Calgary

German engineer uses PhD to brew award-winning beers in southern Alberta

A southern Alberta man has no regrets about making the jump from stem cell engineering to starting his own brewery, and it's not as far a leap as some might think.

Growing cells is growing cells, whether they're stem cells or yeast cells, says Jochen Fahr

Jochen Fahr took the skills his PhD training cultivated in him and applied them to solve a problem he saw in Alberta: a lack of delicious, authentic German beer. (CBC)

A southern Alberta man has no regrets about making the jump from stem cell engineering to starting his own brewery, and it's not as far a leap as some might think.

Jochen Fahr will recount his unconventional career trajectory — from earning his PhD in biomedical engineering and working in medical and industrial fields, to starting his own award-winning beer business in Turner Valley — at the Alberta Biomedical Engineering Conference this weekend in Banff.

As he'll tell the crowd there, growing cells is growing cells, whether they're stem cells or yeast cells. 

"The principles are really the same," Fahr told the Calgary Eyeopener.

"One is regenerative medicine; the other is degenerative medicine," he said.

A strong tradition and appreciation of German beer has always flowed through Fahr's veins, which is why he was so disappointed with the quality of German beer available to him in Alberta when he first moved here.

Fahr grew up immersed in brewing and agricultural techniques in a small village in Germany, where his father worked at a brewery.
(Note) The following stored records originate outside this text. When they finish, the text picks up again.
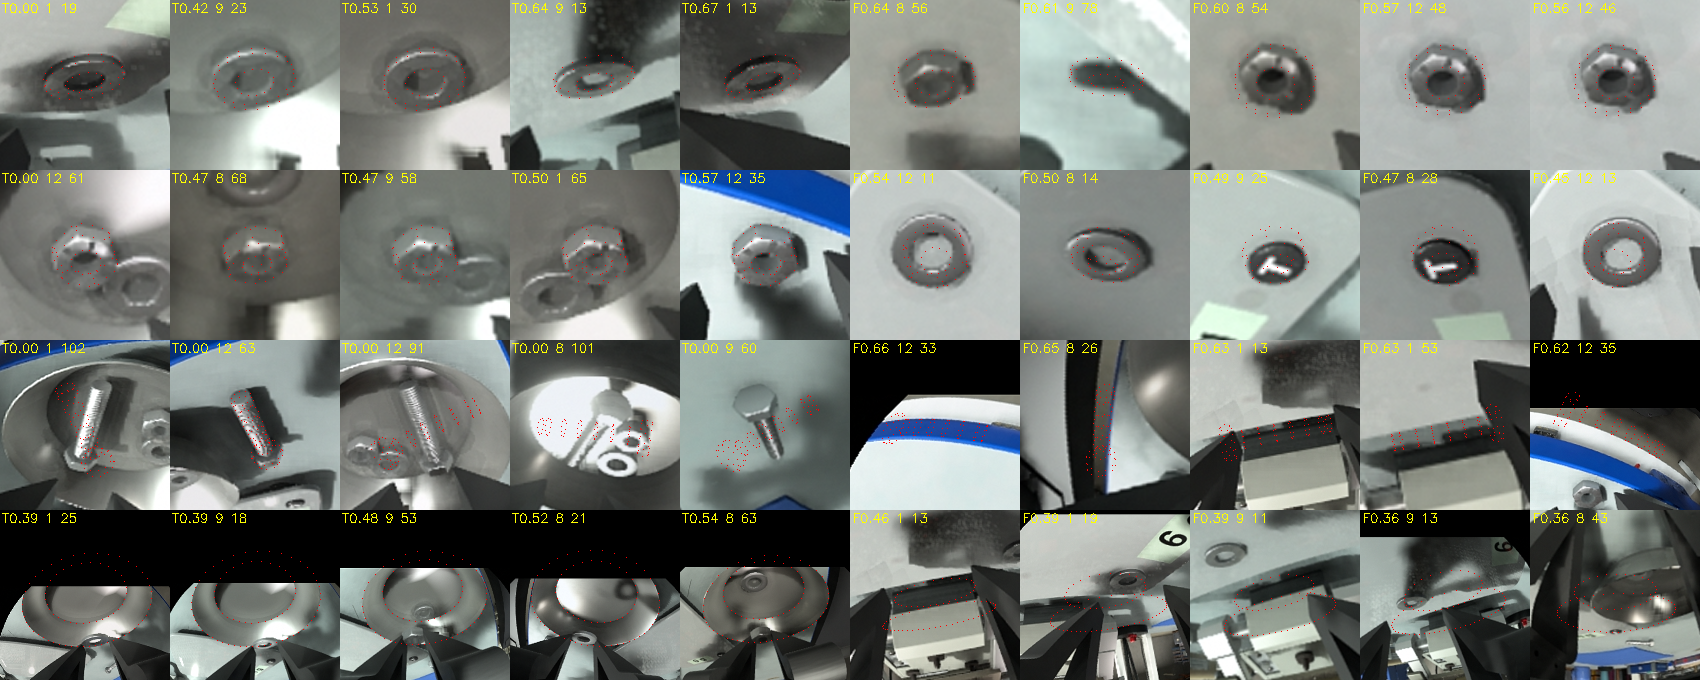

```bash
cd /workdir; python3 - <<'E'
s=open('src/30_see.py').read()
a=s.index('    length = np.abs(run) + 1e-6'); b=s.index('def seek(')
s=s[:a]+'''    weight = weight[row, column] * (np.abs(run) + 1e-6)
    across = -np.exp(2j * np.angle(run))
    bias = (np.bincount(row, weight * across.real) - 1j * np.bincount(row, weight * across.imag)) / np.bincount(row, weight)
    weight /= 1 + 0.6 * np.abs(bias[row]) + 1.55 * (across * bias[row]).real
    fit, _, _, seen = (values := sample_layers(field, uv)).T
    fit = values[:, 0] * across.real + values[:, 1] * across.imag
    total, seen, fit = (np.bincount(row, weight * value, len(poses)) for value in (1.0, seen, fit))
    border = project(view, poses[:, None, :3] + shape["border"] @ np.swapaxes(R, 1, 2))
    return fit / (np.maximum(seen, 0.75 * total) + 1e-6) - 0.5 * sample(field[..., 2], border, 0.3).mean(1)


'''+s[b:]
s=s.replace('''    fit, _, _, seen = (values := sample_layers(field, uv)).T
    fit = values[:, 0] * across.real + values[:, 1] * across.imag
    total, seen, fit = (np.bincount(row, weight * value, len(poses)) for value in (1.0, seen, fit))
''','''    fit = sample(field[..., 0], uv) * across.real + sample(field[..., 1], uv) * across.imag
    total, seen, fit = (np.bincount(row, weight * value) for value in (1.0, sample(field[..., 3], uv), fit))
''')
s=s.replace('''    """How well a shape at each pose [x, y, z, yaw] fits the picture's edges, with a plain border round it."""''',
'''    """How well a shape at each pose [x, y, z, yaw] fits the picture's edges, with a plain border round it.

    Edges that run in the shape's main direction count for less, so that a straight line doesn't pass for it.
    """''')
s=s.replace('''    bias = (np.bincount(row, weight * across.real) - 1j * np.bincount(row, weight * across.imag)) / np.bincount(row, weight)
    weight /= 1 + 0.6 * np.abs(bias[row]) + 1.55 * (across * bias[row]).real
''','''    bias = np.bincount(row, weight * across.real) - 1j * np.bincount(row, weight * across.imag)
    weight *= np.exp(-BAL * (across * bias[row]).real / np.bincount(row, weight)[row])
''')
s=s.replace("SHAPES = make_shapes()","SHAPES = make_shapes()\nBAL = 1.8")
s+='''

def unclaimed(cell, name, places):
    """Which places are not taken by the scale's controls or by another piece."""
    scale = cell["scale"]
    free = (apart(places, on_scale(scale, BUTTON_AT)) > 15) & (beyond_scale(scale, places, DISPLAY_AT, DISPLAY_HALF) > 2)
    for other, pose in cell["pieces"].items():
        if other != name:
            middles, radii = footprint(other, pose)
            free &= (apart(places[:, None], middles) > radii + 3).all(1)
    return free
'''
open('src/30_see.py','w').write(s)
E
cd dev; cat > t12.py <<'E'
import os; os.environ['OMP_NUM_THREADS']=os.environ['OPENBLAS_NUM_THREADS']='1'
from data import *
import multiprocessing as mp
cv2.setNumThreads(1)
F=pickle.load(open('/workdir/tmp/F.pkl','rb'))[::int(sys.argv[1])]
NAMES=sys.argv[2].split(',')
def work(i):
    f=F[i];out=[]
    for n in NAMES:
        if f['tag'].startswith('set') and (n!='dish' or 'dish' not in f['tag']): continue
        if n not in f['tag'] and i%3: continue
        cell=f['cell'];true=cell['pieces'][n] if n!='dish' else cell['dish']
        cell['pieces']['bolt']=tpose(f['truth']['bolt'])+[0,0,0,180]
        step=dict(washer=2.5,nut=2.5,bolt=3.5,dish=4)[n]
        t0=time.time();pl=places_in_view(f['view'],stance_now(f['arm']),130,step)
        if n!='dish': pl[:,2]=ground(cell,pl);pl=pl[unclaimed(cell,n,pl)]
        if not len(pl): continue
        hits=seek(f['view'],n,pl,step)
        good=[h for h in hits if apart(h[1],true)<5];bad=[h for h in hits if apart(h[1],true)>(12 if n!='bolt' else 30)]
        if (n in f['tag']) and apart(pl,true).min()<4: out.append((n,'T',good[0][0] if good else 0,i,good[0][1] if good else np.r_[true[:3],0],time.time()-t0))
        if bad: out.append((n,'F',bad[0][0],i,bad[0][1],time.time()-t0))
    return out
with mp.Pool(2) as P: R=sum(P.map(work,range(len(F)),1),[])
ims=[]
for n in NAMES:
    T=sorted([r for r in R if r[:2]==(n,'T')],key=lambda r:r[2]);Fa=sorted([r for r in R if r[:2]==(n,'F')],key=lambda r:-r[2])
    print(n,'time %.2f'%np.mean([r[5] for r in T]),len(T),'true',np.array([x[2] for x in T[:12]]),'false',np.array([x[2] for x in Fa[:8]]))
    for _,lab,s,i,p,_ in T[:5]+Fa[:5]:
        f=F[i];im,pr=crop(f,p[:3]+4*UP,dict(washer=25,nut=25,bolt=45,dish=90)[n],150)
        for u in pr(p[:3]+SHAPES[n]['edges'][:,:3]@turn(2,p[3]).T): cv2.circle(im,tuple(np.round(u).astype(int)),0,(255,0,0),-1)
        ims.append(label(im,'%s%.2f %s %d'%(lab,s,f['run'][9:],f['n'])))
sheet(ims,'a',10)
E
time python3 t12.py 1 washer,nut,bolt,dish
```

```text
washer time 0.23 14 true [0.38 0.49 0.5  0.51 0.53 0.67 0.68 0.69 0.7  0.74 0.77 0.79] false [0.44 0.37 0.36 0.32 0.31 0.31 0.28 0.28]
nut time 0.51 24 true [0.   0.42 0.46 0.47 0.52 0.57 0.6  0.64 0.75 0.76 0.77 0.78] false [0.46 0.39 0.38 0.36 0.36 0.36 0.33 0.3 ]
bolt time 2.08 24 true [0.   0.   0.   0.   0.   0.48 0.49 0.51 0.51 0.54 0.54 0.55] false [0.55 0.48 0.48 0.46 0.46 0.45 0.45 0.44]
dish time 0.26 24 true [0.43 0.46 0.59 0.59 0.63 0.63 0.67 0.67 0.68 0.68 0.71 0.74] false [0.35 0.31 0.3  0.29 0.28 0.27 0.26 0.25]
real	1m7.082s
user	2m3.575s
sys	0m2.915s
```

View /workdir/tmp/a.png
By the time he was waist-high, he was riding around on beer trucks, helping his dad with deliveries.

So when he came to Alberta in 2008 for his undergraduate studies, it didn't take long for him to take matters into his own hands.

"Even the beers that they imported from Germany, to me, didn't taste fresh. They didn't taste right. So I started home brewing and put my undergrad degree to use," he said.

Homebrew success

Fahr began entering his homebrewed beer in competitions, and, to his surprise, he started winning.

In 2013, he and his then fiancee, Heather, were deep in the midst of wedding planning when he entered the Russell Brewing's Golden Stag Home Brewing Contest in B.C.

His entry, a German wheat ale titled "Maybe the Wedding Beer," took home the grand prize that year, so he renamed it "Definitely the Wedding Beer," he said.

True to form, he served it at his wedding reception. It was a hit there, too.

Authentic German beer

In many ways, Fahr's brewing journey has been a return to his roots. Rather than explore boutique craft brewing, he specializes in authentic German beers, like hefeweizens, dunkelweizens and pilsners. 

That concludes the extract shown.